CHINA-INDIA
Indian Prime Minister Narendra Modi (left) shakes hands with Chinese Premier Li Keqiang during a news conference at the Great Hall of the People in Beijing, China, May 15, 2015. Reuters/Kenzaburo Fukuhara/Pool

On the second day of Narendra Modi’s first visit to China as Indian prime minister, the two countries have signed 24 agreements worth an estimated $10 billion, as they seek to invigorate a once distant relationship.

The accords, signed after Modi’s meeting in Beijing with his Chinese counterpart Li Keqiang, cover cooperation in areas including trade, railway development, education, tourism, broadcasting, science and space exploration.

The accords are the latest sign of what officials in both countries have sought to portray as a new era in their bilateral relations, following decades of suspicion over border tensions, India’s links to the West and China’s close ties with India’s traditional rival Pakistan.

Modi himself is seen by some observers as having made an important difference. He encouraged Chinese investment in his home state of Gujarat as the chief minister there before becoming prime minister last year, and he is now keen to bring in Chinese investment and funding for the urban and transport development that he has promised to roll out across the country.

Beijing is also seen to be relatively favorably disposed to Modi, not least for his suggestions that India put more emphasis on its relationships with its Asian neighbors and less on ties with the West. For China, closer ties with Delhi are also a way of reminding the West, and Washington in particular, that Beijing is capable of building alliances around the world – something President Xi Jinping’s visit to Russia's VE Day anniversary celebrations last weekend also demonstrated.

The mood music on this visit has certainly been positive so far. Xi took the unusual step of meeting Modi in the western city of Xi’an, where he arrived on Thursday at the start of his visit. He accompanied the Indian leader to a pagoda famous as a symbol of links between the two countries’ Buddhist traditions, and later hosted him at a banquet.

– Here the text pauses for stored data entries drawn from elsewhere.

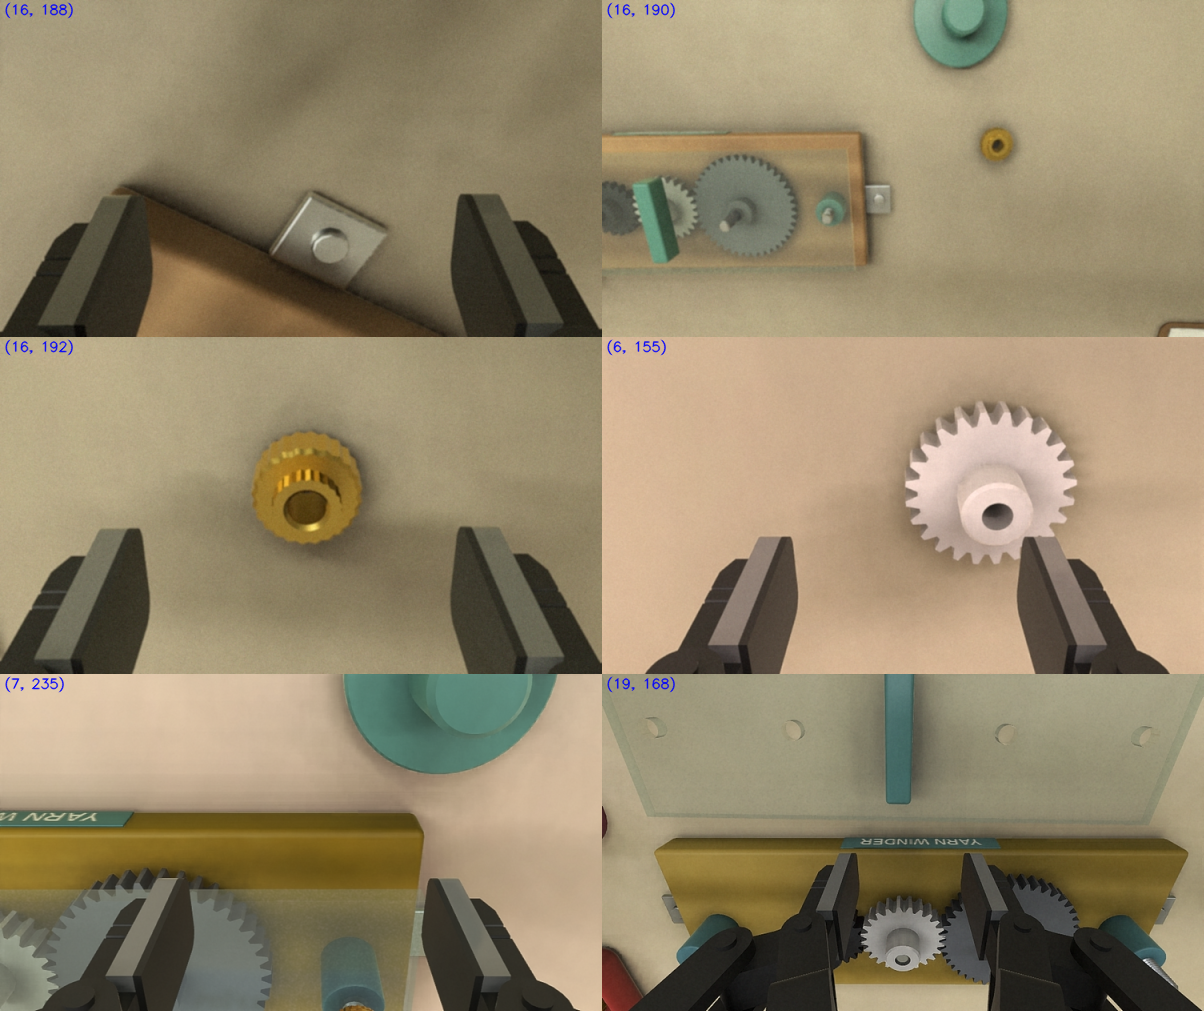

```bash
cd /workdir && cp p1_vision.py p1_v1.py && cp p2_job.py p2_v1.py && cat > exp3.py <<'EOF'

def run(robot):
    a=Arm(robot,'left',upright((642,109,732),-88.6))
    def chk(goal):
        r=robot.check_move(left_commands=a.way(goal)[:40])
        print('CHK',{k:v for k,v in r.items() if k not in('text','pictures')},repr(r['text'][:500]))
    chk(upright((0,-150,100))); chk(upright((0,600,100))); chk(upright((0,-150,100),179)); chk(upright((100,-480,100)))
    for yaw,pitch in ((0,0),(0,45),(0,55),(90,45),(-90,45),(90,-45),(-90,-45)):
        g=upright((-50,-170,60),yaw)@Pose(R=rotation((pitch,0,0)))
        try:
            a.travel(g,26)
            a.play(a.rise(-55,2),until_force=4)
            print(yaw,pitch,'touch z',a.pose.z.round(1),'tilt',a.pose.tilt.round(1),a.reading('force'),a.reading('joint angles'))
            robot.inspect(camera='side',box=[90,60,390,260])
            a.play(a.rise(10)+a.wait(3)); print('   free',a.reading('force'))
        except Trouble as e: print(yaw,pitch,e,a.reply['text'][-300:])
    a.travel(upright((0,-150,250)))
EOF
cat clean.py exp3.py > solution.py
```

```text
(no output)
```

Following their talks on Thursday, Xi stressed that the two countries’ relationship had “developed steadily," according to Chinese media, and called for enhanced “strategic cooperation" in future.

Modi responded that "India sees China as a great neighbor," and said he believed the relationship can be raised to a higher level.

The two sides clearly still have a ways to go. While they signed unprecedented investment accords worth some $20 billion last year, during Xi’s visit to India, China has grumbled that implementation of the accords has been slow – though there are hopes that Friday’s agreements may help to kickstart some of these projects, including a planned Chinese-built high speed rail line between Delhi and Chennai.

Security tensions between the two sides are not so easily ironed out either – there was a tense standoff on the border last year, around the time of Xi’s visit to India. And a map shown on Chinese TV news as it reported Modi’s arrival this week carefully omitted disputed territory which India says is part of Arunachal Pradesh.

However, at present the two sides seem keen to downplay the issue.

Chinese media reported that during Thursday’s talks Xi said the two sides are “managing the border region well,” while Indian Foreign Secretary S. Jaishankar said that the focus was on “peace and tranquility on the border.”

And China’s Global Times newspaper, while saying that tensions still remained, and a “lack of mutual trust” still affected the relationship, was keen to emphasize that progress was being made. It suggested that “the Western elite doesn’t want to see India and China drawing closer to each other,” but said the two countries were showing that they could be pragmatic. It said it would be “hard for India and China to develop a strategic partnership," but it would “be dreadful for both sides to vie with each other.” And it added that “mainstream society in both nations is reaching a consensus that friendship should walk ahead of the resolution of border disputes.”

Modi himself certainly seemed enthused by his reception, with his aides tweeting his enthusiastic comments about the ‘beautiful temple’ he visited in Xi’an. And he is also reported to have pledged to link India's Act East strategy to China’s policy of expanding its economic influence west through the Silk Road Economic Belt belt policy, though some commentators see the two strategies as potentially conflicting.

Some Chinese experts appear to believe India has now shifted its attitude, and will no longer allow security concerns to restrict development of its relationship with Beijing to the same extent as in the past. Zhao Gancheng of the Shanghai Institutes for International Studies told the China Daily newspaper that India’s elite had now “reached a consensus that to achieve peaceful development, India has to handle the relationship with China well.”

One test of this new enthusiasm will be in the implementation of the agreements signed this week, however – and whether they herald the beginning of a further upgrading of ties, or represent a false dawn.